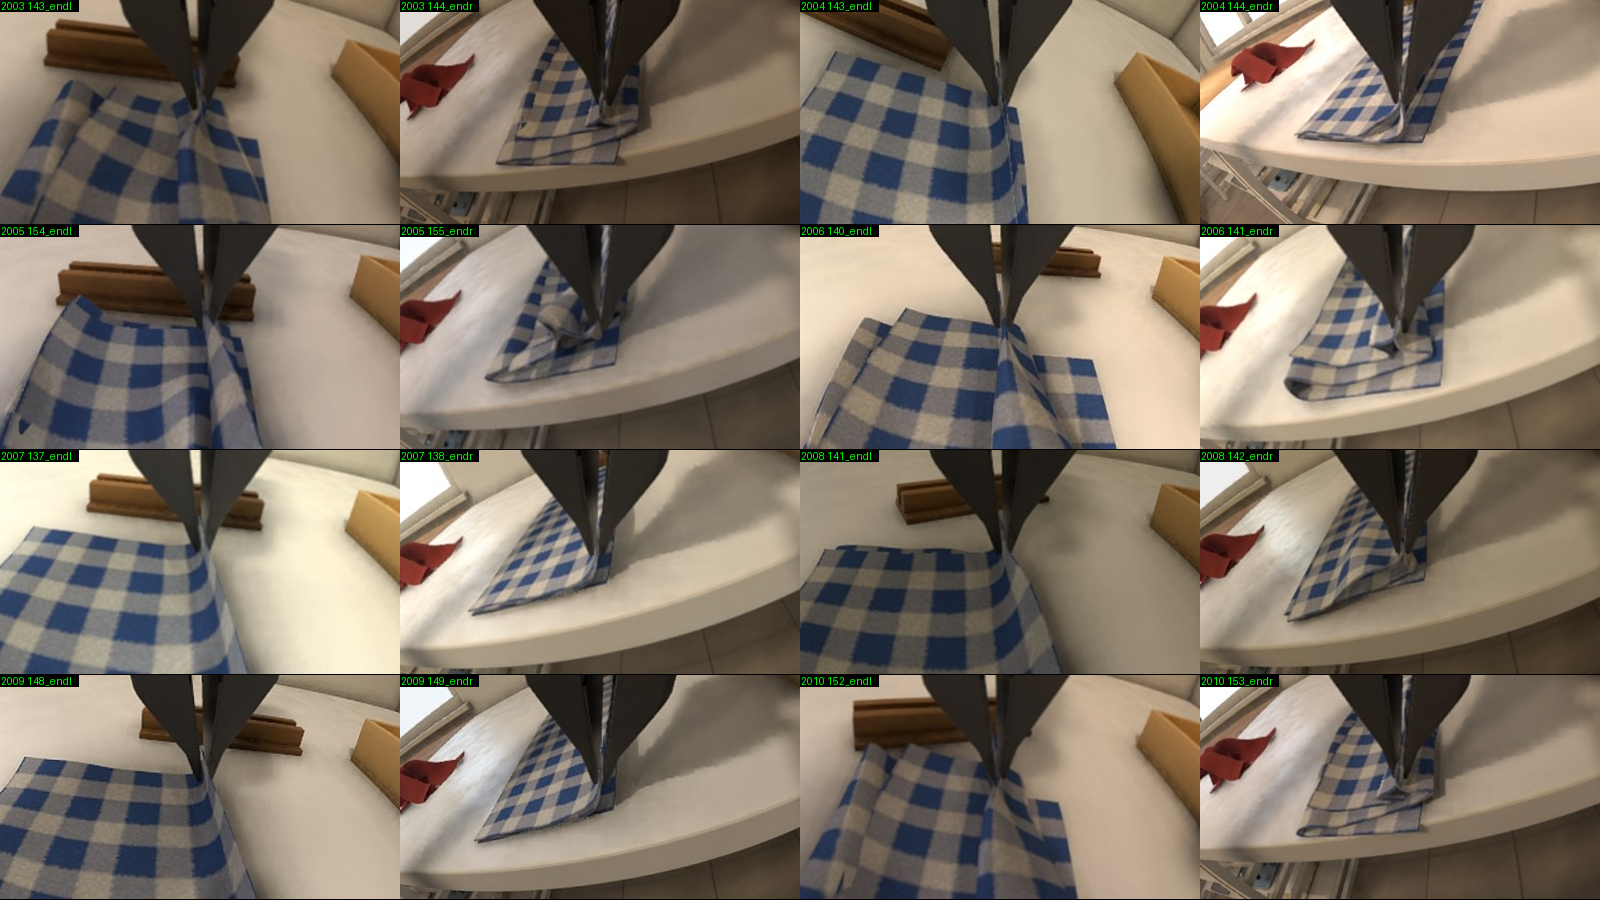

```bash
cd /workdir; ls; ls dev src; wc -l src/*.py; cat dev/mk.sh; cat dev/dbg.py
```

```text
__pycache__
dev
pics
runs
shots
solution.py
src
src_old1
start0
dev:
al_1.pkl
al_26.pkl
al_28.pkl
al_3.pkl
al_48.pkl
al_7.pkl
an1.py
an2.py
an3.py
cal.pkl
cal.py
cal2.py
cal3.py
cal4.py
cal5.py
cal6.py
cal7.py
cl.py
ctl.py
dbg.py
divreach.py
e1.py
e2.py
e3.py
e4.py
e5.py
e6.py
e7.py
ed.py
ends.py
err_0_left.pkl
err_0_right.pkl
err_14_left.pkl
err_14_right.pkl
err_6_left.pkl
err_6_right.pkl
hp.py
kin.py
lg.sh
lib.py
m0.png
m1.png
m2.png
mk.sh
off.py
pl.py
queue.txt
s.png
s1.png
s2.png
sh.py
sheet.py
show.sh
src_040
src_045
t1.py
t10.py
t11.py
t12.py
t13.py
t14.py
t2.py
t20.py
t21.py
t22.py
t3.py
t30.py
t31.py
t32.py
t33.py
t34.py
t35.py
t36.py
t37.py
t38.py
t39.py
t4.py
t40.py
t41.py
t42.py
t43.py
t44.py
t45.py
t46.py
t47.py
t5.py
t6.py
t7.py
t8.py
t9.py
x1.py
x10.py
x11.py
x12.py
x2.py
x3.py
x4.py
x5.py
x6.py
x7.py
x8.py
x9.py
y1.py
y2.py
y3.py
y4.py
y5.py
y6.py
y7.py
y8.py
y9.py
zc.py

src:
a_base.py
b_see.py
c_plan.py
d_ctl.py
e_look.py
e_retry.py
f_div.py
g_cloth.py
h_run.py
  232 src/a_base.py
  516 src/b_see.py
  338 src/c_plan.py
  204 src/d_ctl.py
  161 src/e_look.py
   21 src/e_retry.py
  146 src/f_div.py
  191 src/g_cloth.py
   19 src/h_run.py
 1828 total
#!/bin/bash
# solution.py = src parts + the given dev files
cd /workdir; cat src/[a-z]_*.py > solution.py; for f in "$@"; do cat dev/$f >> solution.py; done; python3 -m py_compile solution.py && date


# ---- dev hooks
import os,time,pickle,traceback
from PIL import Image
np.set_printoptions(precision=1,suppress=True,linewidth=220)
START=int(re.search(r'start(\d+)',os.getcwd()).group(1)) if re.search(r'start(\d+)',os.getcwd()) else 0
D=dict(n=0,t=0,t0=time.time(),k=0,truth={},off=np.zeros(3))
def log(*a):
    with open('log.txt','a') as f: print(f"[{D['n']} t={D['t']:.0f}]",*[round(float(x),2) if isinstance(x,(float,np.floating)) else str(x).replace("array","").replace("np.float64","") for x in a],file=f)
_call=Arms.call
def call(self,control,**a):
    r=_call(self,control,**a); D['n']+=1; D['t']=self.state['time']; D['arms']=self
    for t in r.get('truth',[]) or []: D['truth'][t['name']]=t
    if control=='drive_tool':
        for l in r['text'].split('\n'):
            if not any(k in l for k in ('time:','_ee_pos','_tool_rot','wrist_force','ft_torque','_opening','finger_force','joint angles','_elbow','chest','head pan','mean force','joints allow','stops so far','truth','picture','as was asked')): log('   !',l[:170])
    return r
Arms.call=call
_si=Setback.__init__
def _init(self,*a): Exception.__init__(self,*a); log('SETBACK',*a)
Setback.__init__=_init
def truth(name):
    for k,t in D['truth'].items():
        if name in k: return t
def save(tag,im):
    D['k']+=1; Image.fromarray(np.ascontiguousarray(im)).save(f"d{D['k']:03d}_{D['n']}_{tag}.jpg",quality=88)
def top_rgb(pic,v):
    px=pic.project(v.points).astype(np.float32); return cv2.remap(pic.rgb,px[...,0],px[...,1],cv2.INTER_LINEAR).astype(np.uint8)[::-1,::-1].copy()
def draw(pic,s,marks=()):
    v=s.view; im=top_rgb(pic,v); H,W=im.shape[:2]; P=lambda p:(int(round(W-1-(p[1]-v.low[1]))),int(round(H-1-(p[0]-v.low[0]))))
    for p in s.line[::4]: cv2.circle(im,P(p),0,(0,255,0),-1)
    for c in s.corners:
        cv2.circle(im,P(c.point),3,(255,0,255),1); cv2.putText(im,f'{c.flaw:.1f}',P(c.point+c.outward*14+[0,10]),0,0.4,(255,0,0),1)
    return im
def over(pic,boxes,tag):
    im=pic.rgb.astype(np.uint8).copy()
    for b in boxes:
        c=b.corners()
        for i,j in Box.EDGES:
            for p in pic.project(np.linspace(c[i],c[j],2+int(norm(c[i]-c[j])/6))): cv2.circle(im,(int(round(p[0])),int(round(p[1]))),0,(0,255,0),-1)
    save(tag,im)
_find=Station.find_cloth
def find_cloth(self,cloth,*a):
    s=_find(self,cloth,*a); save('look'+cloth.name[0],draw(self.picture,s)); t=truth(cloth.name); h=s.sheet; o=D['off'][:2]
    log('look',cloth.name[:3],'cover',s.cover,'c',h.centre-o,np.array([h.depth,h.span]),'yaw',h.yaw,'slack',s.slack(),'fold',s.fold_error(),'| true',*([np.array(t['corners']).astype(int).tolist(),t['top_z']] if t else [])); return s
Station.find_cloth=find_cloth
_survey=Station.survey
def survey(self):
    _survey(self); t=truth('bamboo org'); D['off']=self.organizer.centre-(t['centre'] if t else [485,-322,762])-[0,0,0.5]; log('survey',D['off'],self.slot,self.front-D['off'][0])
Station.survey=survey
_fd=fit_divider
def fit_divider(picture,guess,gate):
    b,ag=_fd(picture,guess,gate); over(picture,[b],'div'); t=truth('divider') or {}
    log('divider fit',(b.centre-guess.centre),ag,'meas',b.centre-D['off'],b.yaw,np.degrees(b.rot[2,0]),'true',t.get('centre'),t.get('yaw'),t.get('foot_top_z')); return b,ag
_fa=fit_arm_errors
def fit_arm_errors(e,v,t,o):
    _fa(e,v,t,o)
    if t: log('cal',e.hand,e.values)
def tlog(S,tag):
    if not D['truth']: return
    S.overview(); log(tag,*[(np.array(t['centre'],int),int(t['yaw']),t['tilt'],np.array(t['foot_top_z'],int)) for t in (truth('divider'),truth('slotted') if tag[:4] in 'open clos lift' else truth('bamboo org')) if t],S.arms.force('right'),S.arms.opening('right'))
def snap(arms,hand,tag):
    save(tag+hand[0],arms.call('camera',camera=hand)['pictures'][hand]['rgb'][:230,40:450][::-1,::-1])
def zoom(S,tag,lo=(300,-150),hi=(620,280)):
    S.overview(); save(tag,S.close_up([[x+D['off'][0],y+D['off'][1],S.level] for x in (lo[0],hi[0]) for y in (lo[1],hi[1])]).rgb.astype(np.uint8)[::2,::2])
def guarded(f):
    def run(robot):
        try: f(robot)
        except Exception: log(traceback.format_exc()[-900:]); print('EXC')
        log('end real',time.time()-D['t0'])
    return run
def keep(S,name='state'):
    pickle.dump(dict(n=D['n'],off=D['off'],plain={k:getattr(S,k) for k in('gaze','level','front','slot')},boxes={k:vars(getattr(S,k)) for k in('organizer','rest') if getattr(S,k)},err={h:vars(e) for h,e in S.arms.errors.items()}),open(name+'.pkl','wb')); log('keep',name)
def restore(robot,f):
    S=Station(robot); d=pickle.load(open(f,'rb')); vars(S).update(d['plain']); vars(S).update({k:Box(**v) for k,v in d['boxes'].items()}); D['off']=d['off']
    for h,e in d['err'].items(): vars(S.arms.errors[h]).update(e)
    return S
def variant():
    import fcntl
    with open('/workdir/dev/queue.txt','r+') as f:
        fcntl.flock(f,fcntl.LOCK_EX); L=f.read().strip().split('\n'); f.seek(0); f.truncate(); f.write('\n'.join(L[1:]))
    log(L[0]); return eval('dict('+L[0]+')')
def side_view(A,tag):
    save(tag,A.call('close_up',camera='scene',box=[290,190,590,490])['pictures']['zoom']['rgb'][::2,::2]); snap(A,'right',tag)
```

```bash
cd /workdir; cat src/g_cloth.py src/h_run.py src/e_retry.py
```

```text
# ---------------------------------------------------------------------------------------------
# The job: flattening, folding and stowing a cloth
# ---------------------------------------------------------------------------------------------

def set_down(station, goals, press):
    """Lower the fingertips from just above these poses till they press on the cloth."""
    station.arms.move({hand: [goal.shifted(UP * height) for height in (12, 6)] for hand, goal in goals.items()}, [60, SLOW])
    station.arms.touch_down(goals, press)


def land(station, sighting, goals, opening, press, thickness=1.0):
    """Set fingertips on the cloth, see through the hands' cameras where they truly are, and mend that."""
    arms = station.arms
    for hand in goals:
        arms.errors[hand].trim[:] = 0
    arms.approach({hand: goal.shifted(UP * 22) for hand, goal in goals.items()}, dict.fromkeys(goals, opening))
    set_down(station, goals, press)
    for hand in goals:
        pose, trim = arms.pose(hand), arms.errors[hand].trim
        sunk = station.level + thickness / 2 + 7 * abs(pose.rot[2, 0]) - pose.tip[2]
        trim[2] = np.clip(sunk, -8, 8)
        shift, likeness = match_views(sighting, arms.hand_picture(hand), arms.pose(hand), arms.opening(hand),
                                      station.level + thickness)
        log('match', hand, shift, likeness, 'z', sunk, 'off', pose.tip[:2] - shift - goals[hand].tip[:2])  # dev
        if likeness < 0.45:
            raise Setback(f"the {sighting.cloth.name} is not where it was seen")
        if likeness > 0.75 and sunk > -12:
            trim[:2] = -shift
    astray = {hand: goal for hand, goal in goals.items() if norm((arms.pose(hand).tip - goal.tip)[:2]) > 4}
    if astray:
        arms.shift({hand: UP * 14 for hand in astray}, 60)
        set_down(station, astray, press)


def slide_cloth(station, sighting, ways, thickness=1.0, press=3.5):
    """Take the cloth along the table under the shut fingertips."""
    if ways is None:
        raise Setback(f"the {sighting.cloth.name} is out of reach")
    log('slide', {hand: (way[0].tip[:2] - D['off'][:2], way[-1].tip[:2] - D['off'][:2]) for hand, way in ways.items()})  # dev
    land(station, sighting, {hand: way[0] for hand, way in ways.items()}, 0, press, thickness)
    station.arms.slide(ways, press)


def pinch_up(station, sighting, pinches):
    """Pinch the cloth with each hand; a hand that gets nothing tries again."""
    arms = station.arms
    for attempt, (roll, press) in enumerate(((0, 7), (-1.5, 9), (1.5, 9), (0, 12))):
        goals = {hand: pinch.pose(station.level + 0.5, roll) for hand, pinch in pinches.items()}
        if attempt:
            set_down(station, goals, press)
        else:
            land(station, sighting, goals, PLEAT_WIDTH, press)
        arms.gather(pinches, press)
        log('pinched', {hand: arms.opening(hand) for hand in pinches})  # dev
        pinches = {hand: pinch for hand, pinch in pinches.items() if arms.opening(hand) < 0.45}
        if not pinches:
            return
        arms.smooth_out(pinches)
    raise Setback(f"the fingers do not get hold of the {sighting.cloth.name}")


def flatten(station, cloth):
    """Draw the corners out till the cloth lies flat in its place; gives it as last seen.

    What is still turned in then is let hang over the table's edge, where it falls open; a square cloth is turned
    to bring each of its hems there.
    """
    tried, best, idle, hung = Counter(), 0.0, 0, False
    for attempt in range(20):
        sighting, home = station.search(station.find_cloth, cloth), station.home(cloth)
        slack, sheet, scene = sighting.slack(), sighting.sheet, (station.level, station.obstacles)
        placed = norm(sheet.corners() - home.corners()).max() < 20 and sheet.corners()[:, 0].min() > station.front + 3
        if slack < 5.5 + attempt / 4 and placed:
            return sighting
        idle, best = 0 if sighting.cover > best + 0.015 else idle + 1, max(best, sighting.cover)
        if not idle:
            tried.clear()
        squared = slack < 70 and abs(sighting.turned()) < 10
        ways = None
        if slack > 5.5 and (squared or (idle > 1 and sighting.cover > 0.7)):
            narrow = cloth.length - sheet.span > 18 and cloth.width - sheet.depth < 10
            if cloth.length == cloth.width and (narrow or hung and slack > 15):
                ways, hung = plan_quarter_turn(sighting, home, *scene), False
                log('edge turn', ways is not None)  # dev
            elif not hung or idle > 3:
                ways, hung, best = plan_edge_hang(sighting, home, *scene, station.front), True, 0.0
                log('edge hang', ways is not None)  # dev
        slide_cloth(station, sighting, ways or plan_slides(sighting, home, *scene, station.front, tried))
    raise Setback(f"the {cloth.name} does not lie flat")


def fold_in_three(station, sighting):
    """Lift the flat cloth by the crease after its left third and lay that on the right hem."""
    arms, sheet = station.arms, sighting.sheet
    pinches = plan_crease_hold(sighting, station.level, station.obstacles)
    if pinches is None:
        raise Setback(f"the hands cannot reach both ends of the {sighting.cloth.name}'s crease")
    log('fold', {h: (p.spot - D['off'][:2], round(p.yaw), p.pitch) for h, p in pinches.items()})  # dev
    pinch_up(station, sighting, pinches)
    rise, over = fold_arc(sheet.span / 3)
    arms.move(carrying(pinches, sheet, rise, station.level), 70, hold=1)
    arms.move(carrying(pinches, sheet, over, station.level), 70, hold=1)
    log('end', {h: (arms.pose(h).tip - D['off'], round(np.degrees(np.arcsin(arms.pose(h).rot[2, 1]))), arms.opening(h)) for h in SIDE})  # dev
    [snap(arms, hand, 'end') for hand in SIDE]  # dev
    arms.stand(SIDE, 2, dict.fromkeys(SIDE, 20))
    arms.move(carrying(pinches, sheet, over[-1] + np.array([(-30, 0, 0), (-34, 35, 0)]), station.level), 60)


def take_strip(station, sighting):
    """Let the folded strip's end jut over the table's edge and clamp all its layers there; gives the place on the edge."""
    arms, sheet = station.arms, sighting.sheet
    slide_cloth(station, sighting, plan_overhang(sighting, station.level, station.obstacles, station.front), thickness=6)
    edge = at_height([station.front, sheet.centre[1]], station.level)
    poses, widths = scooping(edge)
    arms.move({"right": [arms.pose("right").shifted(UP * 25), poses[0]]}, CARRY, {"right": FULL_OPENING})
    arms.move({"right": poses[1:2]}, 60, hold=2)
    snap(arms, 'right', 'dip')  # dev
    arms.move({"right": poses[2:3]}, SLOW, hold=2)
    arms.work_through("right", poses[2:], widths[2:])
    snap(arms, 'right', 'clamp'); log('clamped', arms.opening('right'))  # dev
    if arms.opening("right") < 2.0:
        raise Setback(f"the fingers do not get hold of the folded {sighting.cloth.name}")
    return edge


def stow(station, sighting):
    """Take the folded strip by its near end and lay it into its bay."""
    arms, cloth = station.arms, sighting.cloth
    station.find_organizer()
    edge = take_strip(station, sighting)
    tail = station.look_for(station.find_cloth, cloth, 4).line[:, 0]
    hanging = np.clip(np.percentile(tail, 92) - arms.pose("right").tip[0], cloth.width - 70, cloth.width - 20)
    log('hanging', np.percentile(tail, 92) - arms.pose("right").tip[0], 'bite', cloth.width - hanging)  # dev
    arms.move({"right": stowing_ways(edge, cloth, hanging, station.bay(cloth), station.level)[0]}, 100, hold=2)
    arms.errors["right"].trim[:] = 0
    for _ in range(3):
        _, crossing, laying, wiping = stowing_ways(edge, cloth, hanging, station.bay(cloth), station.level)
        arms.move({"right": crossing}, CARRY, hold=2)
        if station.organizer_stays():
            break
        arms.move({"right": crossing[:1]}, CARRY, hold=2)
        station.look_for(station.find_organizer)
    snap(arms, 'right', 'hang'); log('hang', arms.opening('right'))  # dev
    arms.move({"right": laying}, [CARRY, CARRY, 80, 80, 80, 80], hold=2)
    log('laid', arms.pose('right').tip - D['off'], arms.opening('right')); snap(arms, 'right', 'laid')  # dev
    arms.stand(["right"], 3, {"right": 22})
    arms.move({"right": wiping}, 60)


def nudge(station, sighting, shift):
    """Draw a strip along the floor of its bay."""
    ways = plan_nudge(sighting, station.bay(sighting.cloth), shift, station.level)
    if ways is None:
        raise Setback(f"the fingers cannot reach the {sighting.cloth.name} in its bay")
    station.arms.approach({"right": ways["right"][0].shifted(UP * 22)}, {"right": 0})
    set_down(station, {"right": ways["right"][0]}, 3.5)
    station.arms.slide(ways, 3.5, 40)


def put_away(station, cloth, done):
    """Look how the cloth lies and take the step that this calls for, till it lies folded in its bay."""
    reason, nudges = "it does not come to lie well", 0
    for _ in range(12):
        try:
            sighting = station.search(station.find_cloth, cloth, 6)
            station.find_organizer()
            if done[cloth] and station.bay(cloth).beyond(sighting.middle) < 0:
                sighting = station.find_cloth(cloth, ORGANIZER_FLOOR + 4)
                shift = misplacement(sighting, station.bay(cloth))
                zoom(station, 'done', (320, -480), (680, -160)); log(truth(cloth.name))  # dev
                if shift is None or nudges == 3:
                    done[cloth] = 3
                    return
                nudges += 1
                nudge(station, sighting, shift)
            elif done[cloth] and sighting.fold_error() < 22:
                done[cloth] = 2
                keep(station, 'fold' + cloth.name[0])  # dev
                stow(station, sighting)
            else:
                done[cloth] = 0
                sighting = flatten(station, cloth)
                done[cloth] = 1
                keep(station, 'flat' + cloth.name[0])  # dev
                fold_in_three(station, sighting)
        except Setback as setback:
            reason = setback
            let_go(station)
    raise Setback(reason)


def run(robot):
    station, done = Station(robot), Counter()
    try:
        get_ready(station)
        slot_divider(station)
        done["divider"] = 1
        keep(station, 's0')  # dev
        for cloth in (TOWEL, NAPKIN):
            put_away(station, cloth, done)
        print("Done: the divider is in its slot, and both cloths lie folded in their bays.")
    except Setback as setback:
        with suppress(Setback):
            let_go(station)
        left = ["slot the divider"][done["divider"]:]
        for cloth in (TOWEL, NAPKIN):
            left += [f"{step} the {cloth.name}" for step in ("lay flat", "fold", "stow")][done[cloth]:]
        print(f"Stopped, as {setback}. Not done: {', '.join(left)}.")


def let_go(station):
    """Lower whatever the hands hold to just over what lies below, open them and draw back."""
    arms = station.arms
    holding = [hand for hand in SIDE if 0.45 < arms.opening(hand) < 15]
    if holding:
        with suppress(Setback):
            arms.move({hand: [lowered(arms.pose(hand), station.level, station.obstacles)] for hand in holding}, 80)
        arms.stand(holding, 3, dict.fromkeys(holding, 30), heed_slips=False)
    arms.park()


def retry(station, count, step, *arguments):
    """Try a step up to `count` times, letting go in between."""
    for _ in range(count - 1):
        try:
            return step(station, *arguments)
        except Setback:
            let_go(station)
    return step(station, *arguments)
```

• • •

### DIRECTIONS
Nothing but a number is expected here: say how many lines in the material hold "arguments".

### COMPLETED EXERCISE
3